DISCURSOS DE JÓ EM VERSOS POÉTICOS. CAP. 21.
Dizendo, respondeu Jó:
As minhas razões ouvi atentamente;
E de consolação vos sirva isto.
Sofrei-me, e eu falarei;
E havendo eu falado, zombai.
Porventura é do homem que eu me queixo?
Porém, ainda que fosse assim,
Por que não se angustiaria o meu espírito?
Pasmai, e olhai para mim;
E ponde a mão sobre os lábios.
Porque me perturbo quando me lembro disto,
E a minha carne é de horror sobressaltada.
Vivem os ímpios, por que causa,
Envelhecem, e ainda se robustecem em vigor?
Sua prole se estabelece perante a sua face;
E os seus renovos perante os seus olhos.
Têm paz, sem temor, as suas casas;
E a vara de Deus sobre eles não está.
O seu touro gera, e não falha;
Pare e não aborta a sua vaca.
Como a um rebanho fazem as suas crianças sair,
E seus filhos andam saltando;
Levantam ao som da harpa e à voz do tamboril,
E alegram-se ao som do órgão.
Na prosperidade gastam os seus dias,
E à sepultura descem num momento.
Retira-te de nós, dizem a Deus, todavia;
Não desejamos dos teus caminhos ter conhecimento.
Quem é o Todo-Poderoso, para que nós o sirvamos?
E que nos aproveitará se orações lhe fizermos?
Vede, porém, que o seu bem nas mãos deles não está;
Esteja longe de mim o conselho dos ímpios!
Que se apague a luz dos ímpios, quantas vezes sucede,
E que a sua destruição lhes sobrevenha?
E que dores na sua ira Deus lhes reparte?
Porque diante do vento são como a palha;
E como a pragana, que o redemoinho arrebata.
Deus guarda a sua violência para seus filhos,
E dá-lhe o pago, para que o conheça.
Seus olhos verão a sua ruína,
E ele beberá do furor do Todo-Poderoso.
Pois, que prazer na sua casa teria,
Cortando-se-lhe o número dos seus meses, depois de morto?

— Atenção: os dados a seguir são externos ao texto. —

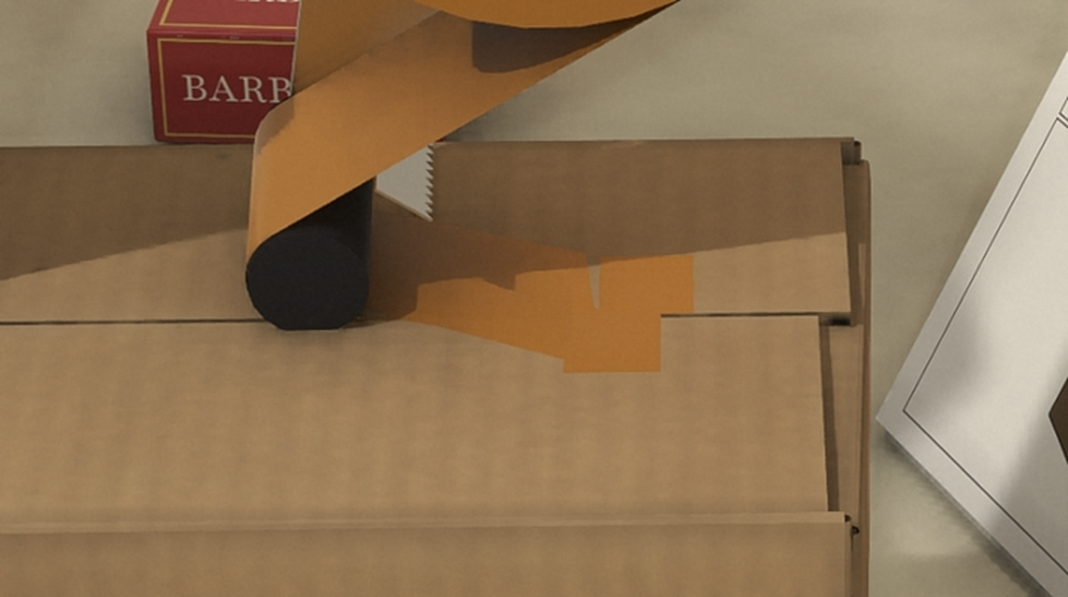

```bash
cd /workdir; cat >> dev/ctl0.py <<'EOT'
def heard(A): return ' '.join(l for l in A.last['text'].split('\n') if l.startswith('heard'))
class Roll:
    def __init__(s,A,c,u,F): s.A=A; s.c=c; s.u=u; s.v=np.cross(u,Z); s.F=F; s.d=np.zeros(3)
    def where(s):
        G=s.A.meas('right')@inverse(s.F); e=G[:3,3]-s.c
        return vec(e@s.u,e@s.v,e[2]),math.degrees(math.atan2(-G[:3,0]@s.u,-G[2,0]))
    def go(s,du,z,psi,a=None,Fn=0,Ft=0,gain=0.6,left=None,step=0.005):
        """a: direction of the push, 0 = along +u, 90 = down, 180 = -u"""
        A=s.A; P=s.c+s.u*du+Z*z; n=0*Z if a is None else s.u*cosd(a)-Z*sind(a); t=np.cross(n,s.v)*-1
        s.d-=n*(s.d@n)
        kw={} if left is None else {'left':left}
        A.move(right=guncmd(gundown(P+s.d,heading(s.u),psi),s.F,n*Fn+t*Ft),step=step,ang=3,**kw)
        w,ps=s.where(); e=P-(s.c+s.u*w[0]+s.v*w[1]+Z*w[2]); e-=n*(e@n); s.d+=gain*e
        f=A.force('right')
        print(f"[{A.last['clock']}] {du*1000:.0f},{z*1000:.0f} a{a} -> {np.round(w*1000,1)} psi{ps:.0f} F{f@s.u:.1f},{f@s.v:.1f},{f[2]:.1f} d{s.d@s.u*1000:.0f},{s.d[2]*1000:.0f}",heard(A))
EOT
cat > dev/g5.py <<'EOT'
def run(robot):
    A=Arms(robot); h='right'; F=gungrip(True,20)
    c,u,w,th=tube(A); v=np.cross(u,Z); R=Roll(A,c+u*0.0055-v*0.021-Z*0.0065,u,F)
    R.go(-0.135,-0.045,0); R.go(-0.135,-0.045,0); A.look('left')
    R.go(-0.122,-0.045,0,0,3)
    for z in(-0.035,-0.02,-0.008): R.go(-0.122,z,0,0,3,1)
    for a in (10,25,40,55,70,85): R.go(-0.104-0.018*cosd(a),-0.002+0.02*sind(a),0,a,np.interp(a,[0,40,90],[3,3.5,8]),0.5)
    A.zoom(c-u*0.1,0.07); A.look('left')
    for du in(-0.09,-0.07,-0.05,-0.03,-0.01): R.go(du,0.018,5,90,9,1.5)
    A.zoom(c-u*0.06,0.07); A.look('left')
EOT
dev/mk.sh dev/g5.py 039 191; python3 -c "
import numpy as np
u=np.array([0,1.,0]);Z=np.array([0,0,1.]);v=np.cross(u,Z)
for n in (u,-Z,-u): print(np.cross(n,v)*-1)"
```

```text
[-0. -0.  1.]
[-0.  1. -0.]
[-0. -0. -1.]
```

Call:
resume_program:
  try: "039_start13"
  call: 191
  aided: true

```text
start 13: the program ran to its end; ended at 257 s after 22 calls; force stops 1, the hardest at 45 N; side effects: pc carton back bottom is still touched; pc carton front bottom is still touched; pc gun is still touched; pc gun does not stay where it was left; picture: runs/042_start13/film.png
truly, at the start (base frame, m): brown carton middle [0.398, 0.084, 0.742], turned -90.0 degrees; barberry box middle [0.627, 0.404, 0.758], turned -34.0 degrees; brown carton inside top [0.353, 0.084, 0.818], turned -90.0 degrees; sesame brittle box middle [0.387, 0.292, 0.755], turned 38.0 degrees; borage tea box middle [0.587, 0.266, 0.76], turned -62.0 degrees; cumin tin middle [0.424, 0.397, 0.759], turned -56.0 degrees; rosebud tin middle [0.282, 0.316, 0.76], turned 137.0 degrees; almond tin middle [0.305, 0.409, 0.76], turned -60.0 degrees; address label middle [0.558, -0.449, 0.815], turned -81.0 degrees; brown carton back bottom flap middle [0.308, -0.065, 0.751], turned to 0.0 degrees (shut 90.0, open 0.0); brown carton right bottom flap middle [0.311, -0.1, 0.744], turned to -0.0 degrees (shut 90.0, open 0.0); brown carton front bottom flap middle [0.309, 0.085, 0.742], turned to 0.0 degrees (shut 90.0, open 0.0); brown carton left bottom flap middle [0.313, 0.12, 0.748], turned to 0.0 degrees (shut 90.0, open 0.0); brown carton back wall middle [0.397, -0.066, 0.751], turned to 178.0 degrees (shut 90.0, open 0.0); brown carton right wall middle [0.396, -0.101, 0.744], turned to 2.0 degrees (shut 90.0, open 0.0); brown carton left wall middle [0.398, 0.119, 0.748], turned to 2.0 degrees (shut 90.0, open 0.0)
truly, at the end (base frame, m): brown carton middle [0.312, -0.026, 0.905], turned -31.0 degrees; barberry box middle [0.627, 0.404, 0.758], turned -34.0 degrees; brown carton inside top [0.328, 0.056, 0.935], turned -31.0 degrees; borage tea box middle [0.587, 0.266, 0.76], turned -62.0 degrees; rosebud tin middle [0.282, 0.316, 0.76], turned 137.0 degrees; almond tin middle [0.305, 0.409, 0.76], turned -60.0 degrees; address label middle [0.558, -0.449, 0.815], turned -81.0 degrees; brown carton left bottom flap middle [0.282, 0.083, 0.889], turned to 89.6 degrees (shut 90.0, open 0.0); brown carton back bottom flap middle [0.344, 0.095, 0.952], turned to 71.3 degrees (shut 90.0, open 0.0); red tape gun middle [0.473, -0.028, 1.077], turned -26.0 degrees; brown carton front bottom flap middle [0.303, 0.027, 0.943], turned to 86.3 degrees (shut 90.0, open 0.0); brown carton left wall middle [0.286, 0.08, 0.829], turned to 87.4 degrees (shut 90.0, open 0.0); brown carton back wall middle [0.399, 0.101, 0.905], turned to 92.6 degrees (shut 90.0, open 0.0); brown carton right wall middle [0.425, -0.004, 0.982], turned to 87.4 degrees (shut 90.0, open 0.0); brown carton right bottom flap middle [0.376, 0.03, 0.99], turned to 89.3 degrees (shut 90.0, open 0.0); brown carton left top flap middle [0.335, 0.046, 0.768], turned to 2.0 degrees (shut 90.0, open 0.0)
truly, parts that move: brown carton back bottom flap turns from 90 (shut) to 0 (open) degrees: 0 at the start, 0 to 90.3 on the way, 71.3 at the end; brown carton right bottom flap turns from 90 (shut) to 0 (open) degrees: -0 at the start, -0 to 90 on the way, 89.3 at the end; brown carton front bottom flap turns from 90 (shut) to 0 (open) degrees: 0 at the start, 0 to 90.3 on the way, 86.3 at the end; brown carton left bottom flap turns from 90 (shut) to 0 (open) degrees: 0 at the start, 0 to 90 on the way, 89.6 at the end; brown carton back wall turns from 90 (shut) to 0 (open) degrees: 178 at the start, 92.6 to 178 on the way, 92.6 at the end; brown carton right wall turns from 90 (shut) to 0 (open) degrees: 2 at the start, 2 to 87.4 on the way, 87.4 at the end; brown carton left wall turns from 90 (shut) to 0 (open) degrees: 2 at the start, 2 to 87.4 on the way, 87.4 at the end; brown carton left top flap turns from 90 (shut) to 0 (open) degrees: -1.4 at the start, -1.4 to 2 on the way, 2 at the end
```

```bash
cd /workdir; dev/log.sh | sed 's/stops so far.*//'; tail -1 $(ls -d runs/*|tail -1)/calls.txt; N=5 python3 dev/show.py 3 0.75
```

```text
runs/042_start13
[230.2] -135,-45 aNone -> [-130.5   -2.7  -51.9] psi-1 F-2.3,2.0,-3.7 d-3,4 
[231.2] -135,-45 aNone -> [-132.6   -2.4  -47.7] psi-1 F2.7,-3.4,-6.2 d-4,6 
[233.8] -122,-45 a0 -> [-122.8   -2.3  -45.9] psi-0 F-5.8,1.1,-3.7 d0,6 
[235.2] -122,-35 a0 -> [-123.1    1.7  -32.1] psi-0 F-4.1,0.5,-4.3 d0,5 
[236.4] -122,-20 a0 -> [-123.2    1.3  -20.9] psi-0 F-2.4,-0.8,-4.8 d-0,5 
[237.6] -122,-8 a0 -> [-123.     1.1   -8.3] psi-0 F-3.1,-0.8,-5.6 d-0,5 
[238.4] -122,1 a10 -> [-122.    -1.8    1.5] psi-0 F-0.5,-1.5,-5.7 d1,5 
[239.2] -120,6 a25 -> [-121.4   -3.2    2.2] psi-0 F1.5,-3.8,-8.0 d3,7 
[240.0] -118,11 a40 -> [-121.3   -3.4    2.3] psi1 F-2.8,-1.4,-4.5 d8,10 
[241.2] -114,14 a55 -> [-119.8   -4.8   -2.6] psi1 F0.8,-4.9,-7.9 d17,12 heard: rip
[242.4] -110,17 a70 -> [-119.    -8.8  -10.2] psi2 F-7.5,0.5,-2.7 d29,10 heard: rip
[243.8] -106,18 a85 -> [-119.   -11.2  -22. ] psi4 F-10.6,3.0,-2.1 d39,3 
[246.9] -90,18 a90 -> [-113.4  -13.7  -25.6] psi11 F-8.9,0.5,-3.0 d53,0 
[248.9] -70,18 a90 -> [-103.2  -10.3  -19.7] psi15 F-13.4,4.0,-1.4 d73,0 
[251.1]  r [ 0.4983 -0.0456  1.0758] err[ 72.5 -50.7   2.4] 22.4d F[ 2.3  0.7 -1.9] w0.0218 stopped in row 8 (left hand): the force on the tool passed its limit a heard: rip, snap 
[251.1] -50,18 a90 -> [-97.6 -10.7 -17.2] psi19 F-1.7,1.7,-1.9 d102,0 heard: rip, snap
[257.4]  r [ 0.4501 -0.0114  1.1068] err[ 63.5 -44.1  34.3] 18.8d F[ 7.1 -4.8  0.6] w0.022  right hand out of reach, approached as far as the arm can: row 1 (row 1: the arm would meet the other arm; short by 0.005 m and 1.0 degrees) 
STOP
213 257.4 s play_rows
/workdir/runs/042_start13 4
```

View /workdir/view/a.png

Porventura a Deus ciência se ensinaria?
A ele que julga os excelsos.
Um morre na força da sua plenitude,
Estando inteiramente sossegado e tranqüilo.
Com seus baldes cheios de leite,
E os seus ossos umedecida a medula.
E outro, ao contrário,
A alma morre na sua amargura,
O bem não havendo provado.
Jazem no pó Juntamente,
E os vermes os cobrem.
Eis que conheço bem os vossos pensamentos;
E os maus intentos com que me fazeis violência injustamente.
Porque direis: Onde está a casa do príncipe,
E onde a tenda em que moravam os ímpios?
Porventura não perguntastes aos que passam pelo caminho,
E não conheceis os seus sinais,
Que o mau para o dia da destruição é preservado;
E no dia do furor é arrebatado?
Quem acusará o seu caminho diante dele,
E quem do que faz lhe dará o pago?
É levado à sepultura, e vigiam-lhe a tumba, finalmente.
Os torrões do vale lhe são suáveis,
E o seguirão todos os homens;
Que adiante dele foram inumeráveis.
Como, pois, consolações vãs me ofereceis,
Se nas vossas respostas só resta falsidade?